Thursday 10 March, 5pm GMT

John Milsom (Liverpool Hope University) and Jessie Ann Owens (University of California at Davis)

Thomas Morley’s A plaine and easie introduction to practicall musicke (London, 1597): new observations and discoveries

As we complete our research into England’s first major printed music treatise, we take this opportunity to share our current thoughts about Morley’s A plaine and easie introduction, and explain our strategy for publication. Underlying our work is a focus on ‘making’ – the processes of making a manuscript for the printer, and of making a printed book from that manuscript. Morley’s manuscript does not survive, so must be inferred from the finished book; but an investigation of its text does draw us into the materiality of his working methods, as he ‘tombles and tosses’ his various sources, whether acknowledged or not, and transforms them both to reflect his own understanding and priorities, and to make them conform to his design and purpose. The identification of Morley’s extensive ‘library’ of sources reveals a complex and multi-layered text, created in part from pre-existing materials and in part from his own experience and training as a musician. His distinctive voice emerges from the tantalizing accounts of musical practice evident in action verbs like foist, shift, stir, hang. Our investigation of the 1597 edition itself – the book qua book – has led to unexpected discoveries. We now believe that Morley, quite exceptionally, may have devised his treatise largely as a sequence of double-page spreads, and hence composed its literary content, music examples, tables and diagrams to fit into two-page openings. If our theory is correct, then layout is in effect an integral element of Morley’s text: pedagogy and design proceed hand in hand. Initially we had planned to publish a three-volume study in which our new edition of Morley’s text (vol. 1) is accompanied by a critical apparatus (vol. 2) and a set of essays by a distinguished cohort of musicologists (vol. 3). Our approach, however, has been transformed by the decision to add a full colour facsimile of a copy of the 1597 edition itself (vol. 4), allowing the book’s remarkable properties to be fully savoured and appreciated.

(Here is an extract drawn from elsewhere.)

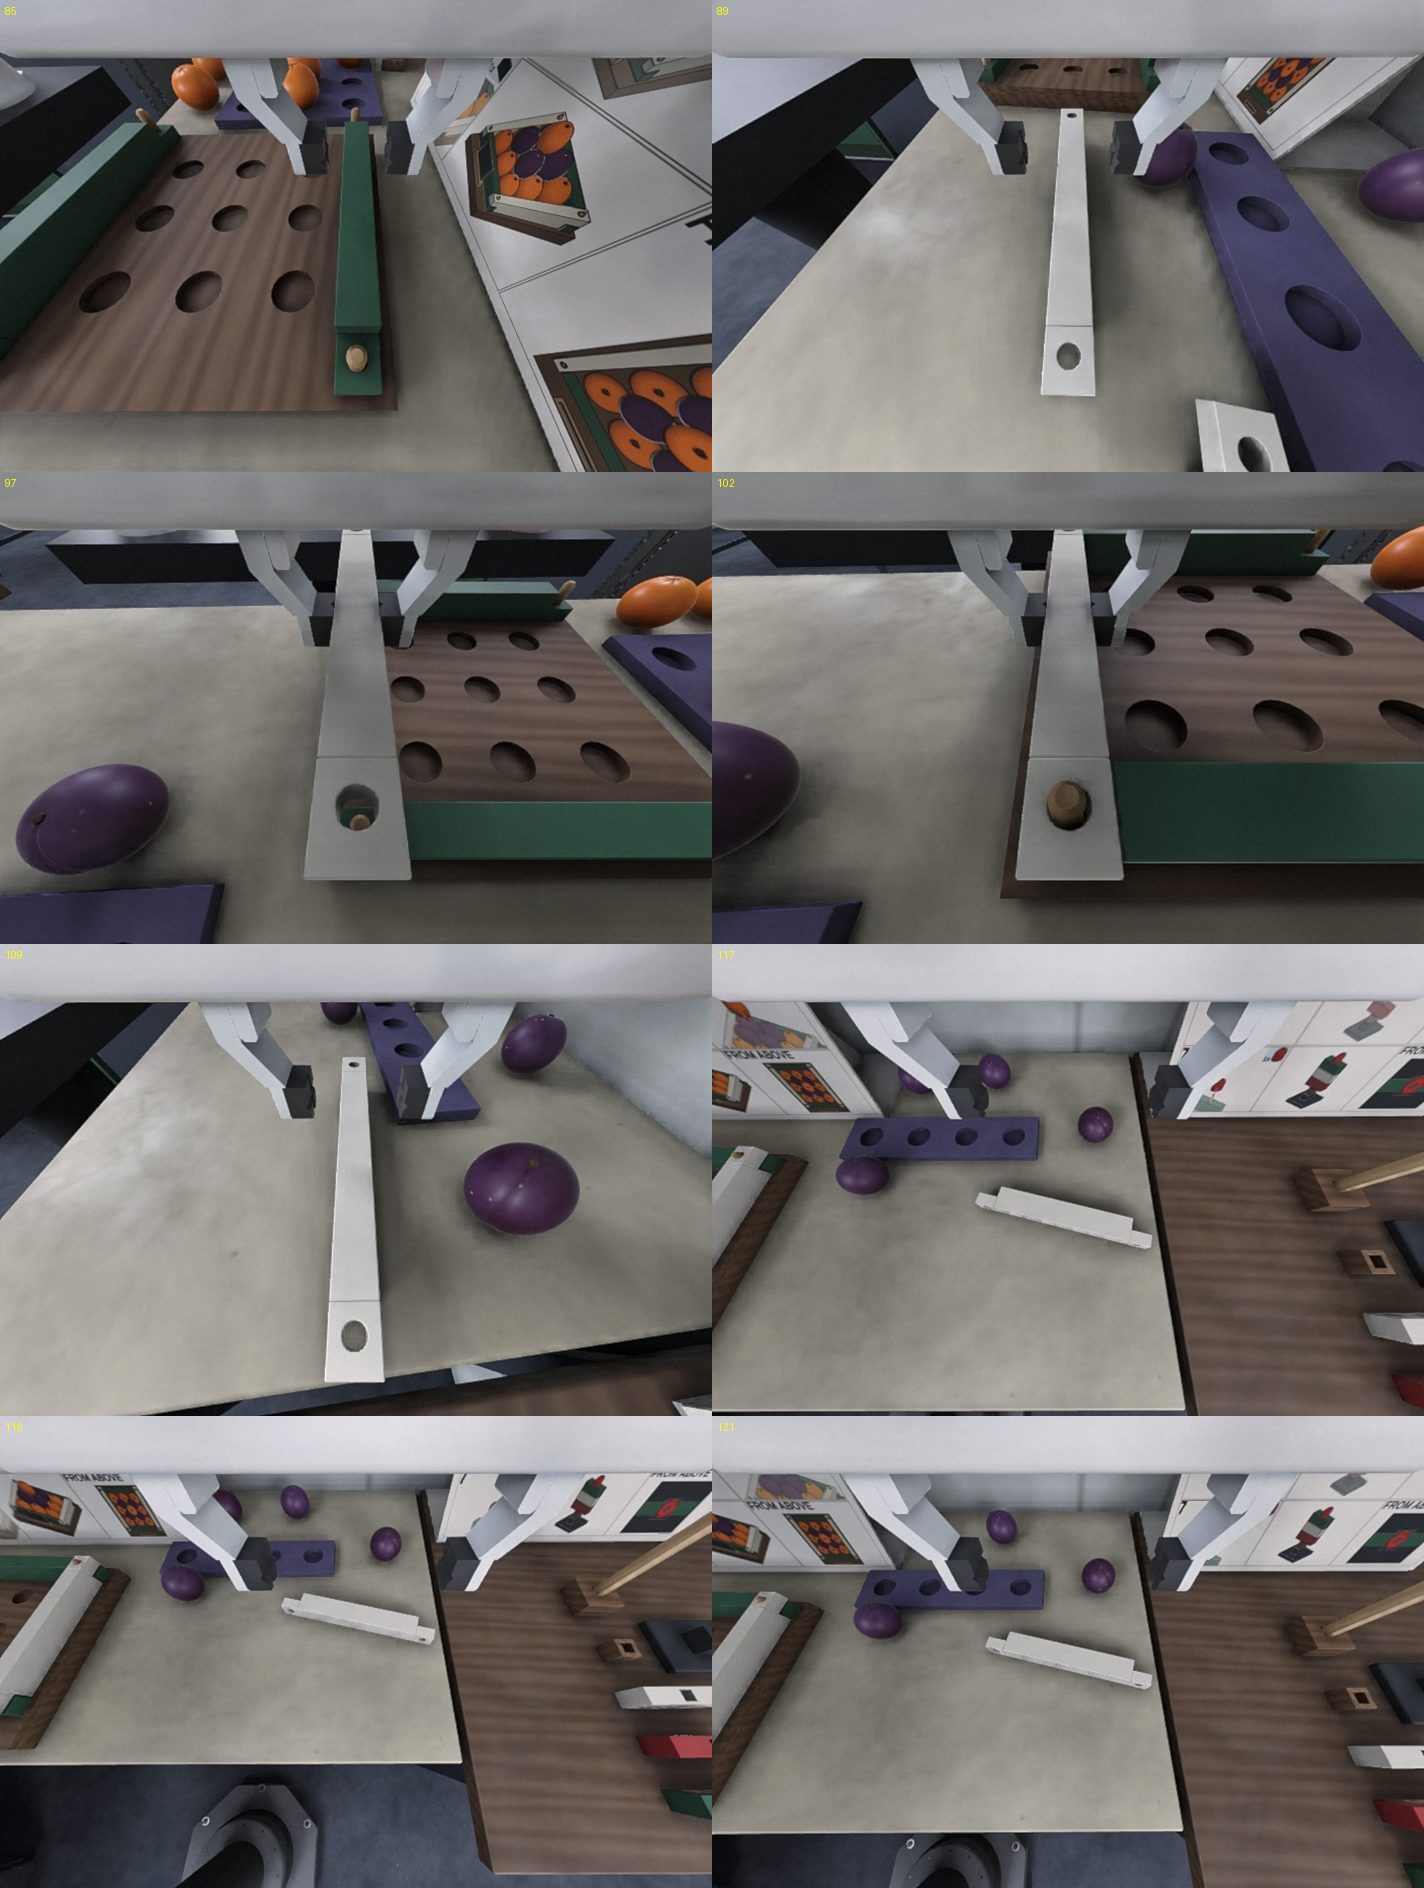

OMS Lecture Hilary 2022: Lucy Pick, ‘Maimonides Latinus and a Thirteenth-Century Textual Community of Jewish and Christian Readers’

Tuesday 8 February, 5pm

St Edmund Hall, Old Dining Hall, recorded https://youtu.be/XAQlVmpw8Zw (introduction of the speaker https://youtu.be/orJHVpWgaMs).

Moses Maimonides’ Guide of the Perplexed landed in the Latin scholastic world of the thirteenth century like a stick of dynamite. Christian scholastics of the mid to late-thirteenth century — Thomas Aquinas, Bonaventure, Albert the Great, Meister Eckhardt — knew the Guide through the Latin translation called the Dux neutrorum, and its extensive and influential network of scholastic readers have used up most of the scholarly oxygen dedicated to Maimonides Latinus. I will identify another community of readers of the Guide, an earlier one, of Jews and Christians reading together. Identifiable as a community in Toledo in the first two decades of the thirteenth century, this community would eventually spread to Rome, Provence, Naples, and Paris. I will focus here on four members: Samuel ibn Tibbon, who wrote the first Hebrew translation of the Guide; Michael Scot, first a master in Toledo and later Emperor Frederick II’s court astrologer;  Jacob Anatoli, Samuel’s son-in law and Michael’s colleague in Naples; and Rodrigo Jiménez de Rada, archbishop of Toledo, in whose cathedral Michael and Samuel may have met and in whose writings we can trace the earliest evidence of Maimonides’ impact on the Latin world.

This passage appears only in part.